AT LAST, the Christmas special begins. The Glee set is actually a very faithful reproduction of the set for the Garland special (watch here if you want to get the creeps), but it just seems so weird to think that Artie of all people would give two craps about this Judy Garland special. Dubious origins aside, this black-and-white segment is nine kinds of adorable. It’s self-aware (I think?) and cheeky and the music arrangements are pretty bare-bones, and all I can imagine is how great it would be if the entire episode were this. No framing device, no explanation, just an hour-long cornball extravaganza with prim sixties gloves and slim-cut suits. I’ll even accept the go-go boots and the dumb Star Wars material, because it’s Glee, and there’s no such thing as enough being enough. Alas, the majesty of the segment is ruined when Rory comes in and reads from the Bible, because, you guessed it, no reason. We haven’t known Rory to be particularly religious, nor does Glee seem like a natural venue for a Jesus-is-the-reason-for-the-season lecture.
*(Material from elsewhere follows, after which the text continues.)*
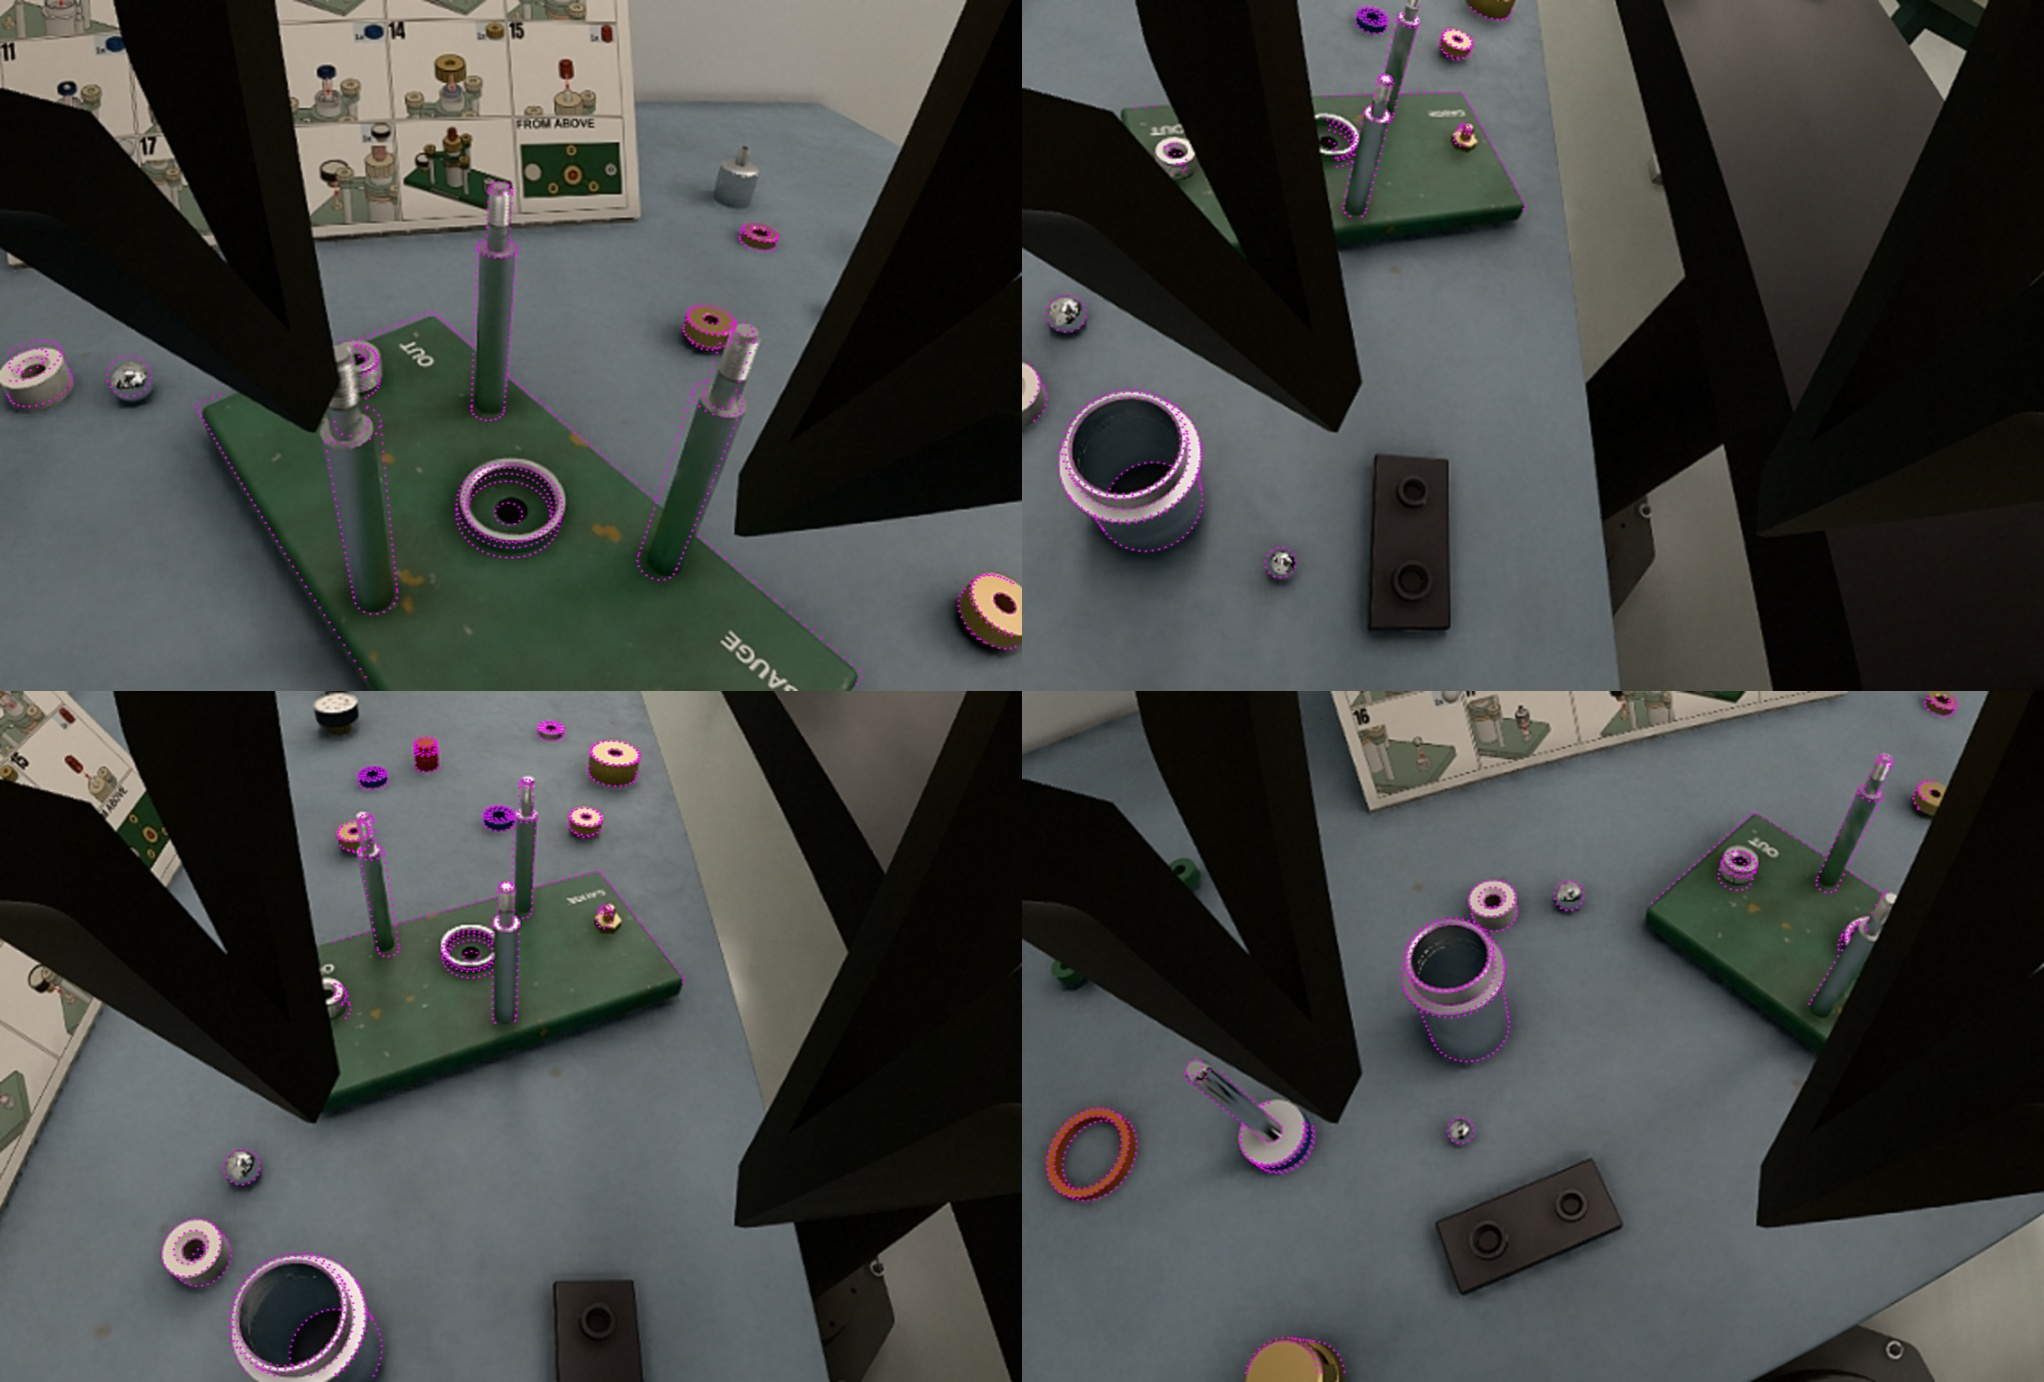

Worst of all, Rory’s homily prompts the New Directions to head to the soup kitchen, where Sam and Quinn are already slopping food onto people’s plates. As if having Sam and Quinn not make eye contact with you even though you’re standing a foot away from them wasn’t degrading enough, now the glee kids earnestly belt out “Do They Know It’s Christmastime?” which just makes everything feel worse. Somehow this Band Aid moralizing cures Rachel of her gimme-gimmes, so she and Finn return the gifts they got each other (earrings, an iPod) so they can donate that money to the charity Sam is raising money for. My notes here just say “WHAT,” and I’m sure how to expound on that. What the hell was that?